Being overweight is rarely ever a good thing. But in this one instance, it’s a reason to smile and celebrate. Noted global brokerage firm Morgan Stanley has upgraded India’s status to ‘overweight’, as it is of the view that the country is poised for substantial and sustained economic growth, at a time when rest of the world is slowing down. Interestingly, the firm has also downgraded its rating on China to ‘equal weight’. These adjustments come just a day after Fitch, an American credit rating agency, downgraded the
US’ credit rating to AA+ from AAA, upsetting the administration. But before we put up celebratory posts on social media, here’s a better understanding of what it means to have an overweight status. Also, why did Morgan Stanley back India? Here’s what we found out. What is overweight and underweight stock rating? An overweight stock, according to an analyst, is one that they believe will perform well in the future. They believe it is worth buying, as it could outperform the broader market and other stocks in its sector. This can mean increasing in value or just not losing as much value, depending on market conditions, but it always means that the analyst believes the stock will outperform its market. It’s important to note that a stock being labelled overweight means that it can be a good stock to buy, but it still falls short of being a “buy” stock, which is a stronger recommendation than “overweight.” On the flip side, an “underweight” rating means they think future performance will be poor. Usually, the rating refers to predicted performance over the next six to 12 months. Apart from these two measures, there’s also a stock that is equal weight. This means that an equity analyst believes the company’s stock price will perform in line with or similar to the benchmark index being used for comparison. In the case of Morgan Stanley’s overweight rating for India, it primarily believes that the Indian economy will only do better in the future. [caption id=“attachment_12953352” align=“alignnone” width=“640”] A street sign stands near the Morgan Stanley worldwide headquarters building in New York. The global brokerage firm has upgraded India’s rating to overweight after it had upgraded India to equal weight from underweight on 31 March. File image/Reuters[/caption] Why the change for India though? Morgan Stanley’s upgrade comes just four months after the brokerage had upgraded India to equal weight from underweight on 31 March citing a narrowing valuation premium and a resilient economy. In fact, with this upgrade, India is now the top ranked, most-preferred market among emerging markets (EMs), the brokerage said. On Wednesday in announcing the change, the company wrote in its report, “Relative valuations have become less extreme compared to last October, contributing to this meteoric rise.”

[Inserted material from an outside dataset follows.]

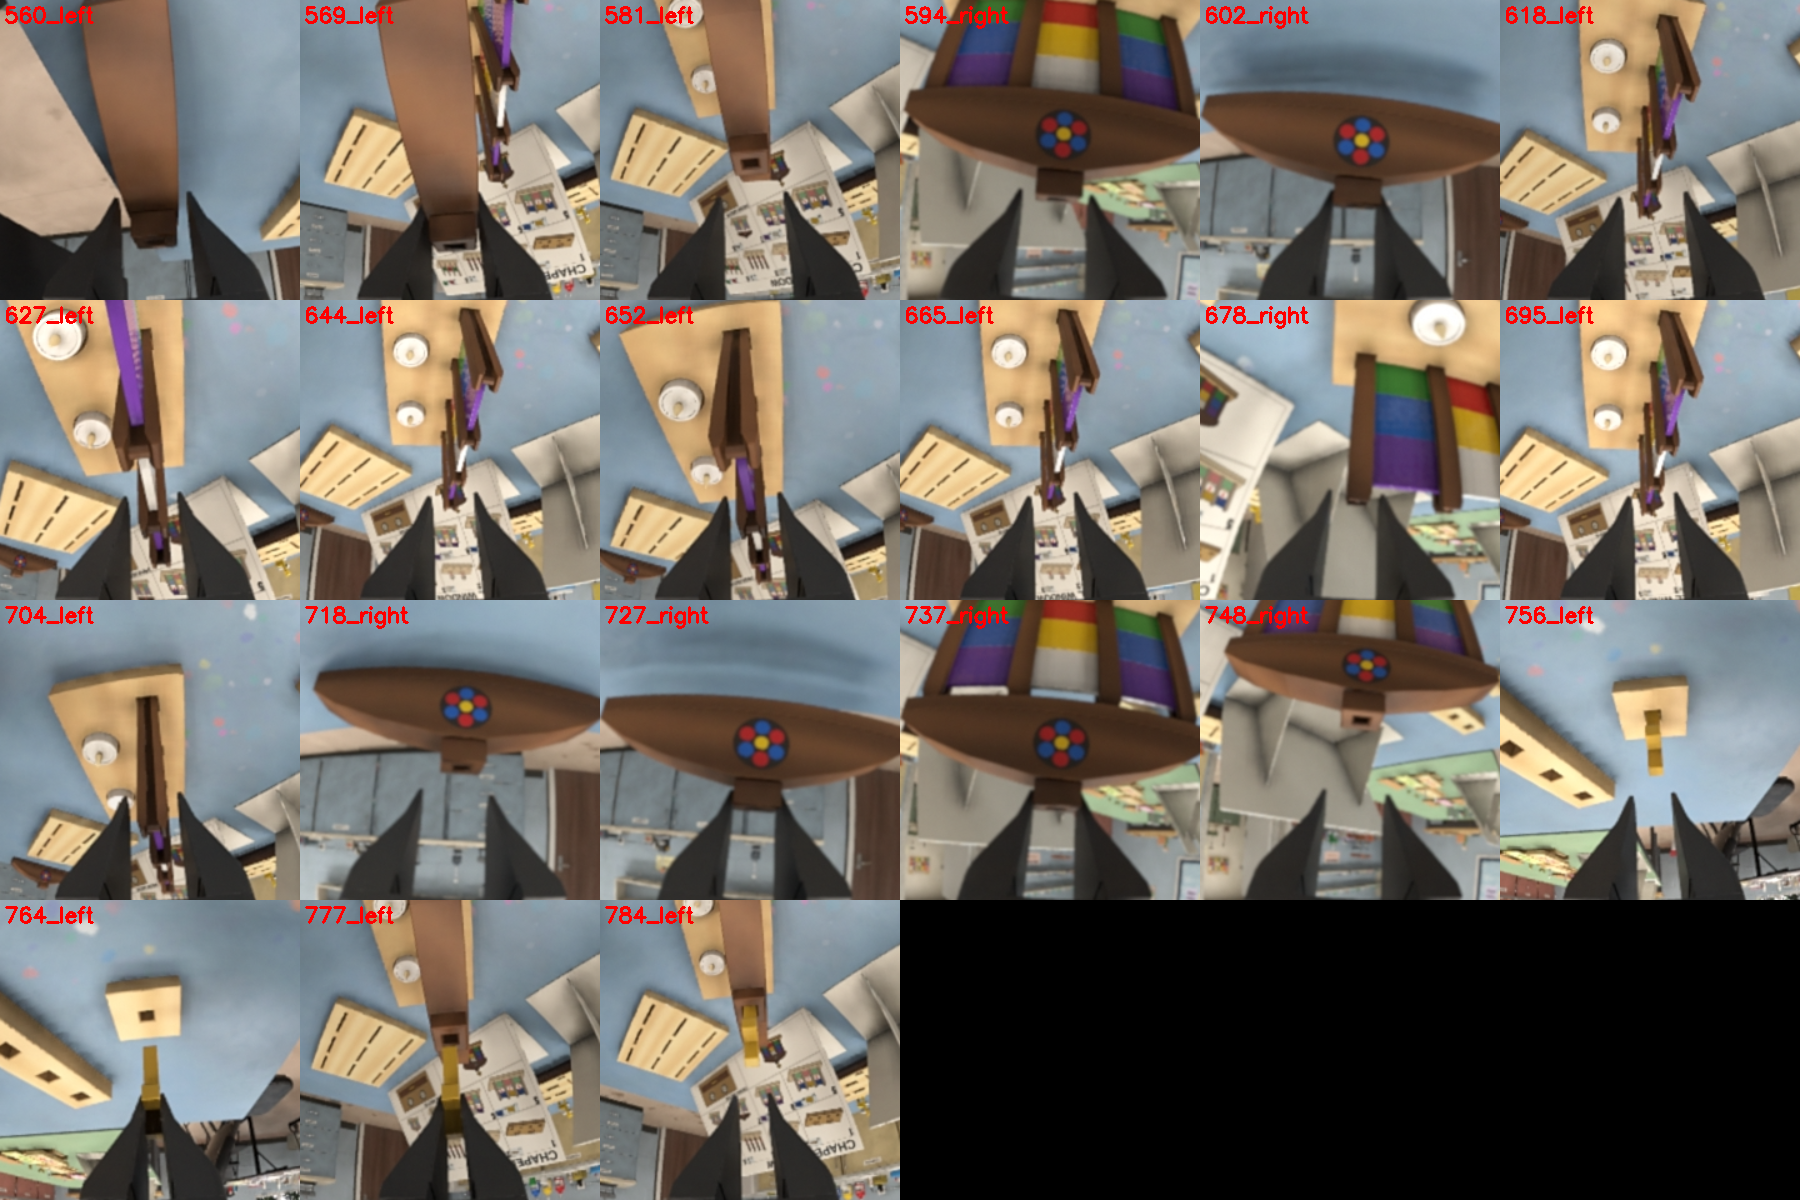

**Also read: Six great things about Indian economy right now everyone should know** It further stated, “India rises from 6 to 1 in our process, with relative valuations less extreme than in October, and India’s ability to leverage multipolar world dynamics is a significant advantage,” adding, “India is arguably at the start of a long wave boom at the same time as China may be ending one.” BJP’s Subramanian Swamy reacting to the news posted on Twitter, now known as X: “Morgan Stanley, which had put India in ‘Fragile Five’ during UPA era, upgrades India rating to overweight and downgrades China to equal-weight.” Morgan Stanley has explained that the upgrade comes on the back of certain fundamental changes in India. It stated that structural reforms over the last few years are now bearing fruit for the nation. Moreover, there have been supply-side reforms like corporate tax cuts and production-linked incentive (PLI) schemes, and regulation and formalisation of the economy that has helped in the decision to upgrade the status. The report also highlighted India’s potential for sustained superior USD earnings-per-share (EPS) growth compared to other emerging markets. This potential is driven by India’s young demographic profile, which is expected to drive equity inflows further, it added. Furthermore, the firm noted the positive trends in foreign direct investment (FDI) and portfolio flows into India. These trends are bolstered by the country’s commitment to reforms and macroeconomic stability, making it an attractive destination for global investors. And what does this signify for India? Shrey Jain, founder and CEO of SAS Online told Live Mint that Morgan Stanley’s bullish stance on India serves as an invitation not only to Indian investors but also to investors worldwide, including FIIs and rating agencies. “We can expect a continued inflow of foreign capital into the Indian market,” Jain was quoted as saying.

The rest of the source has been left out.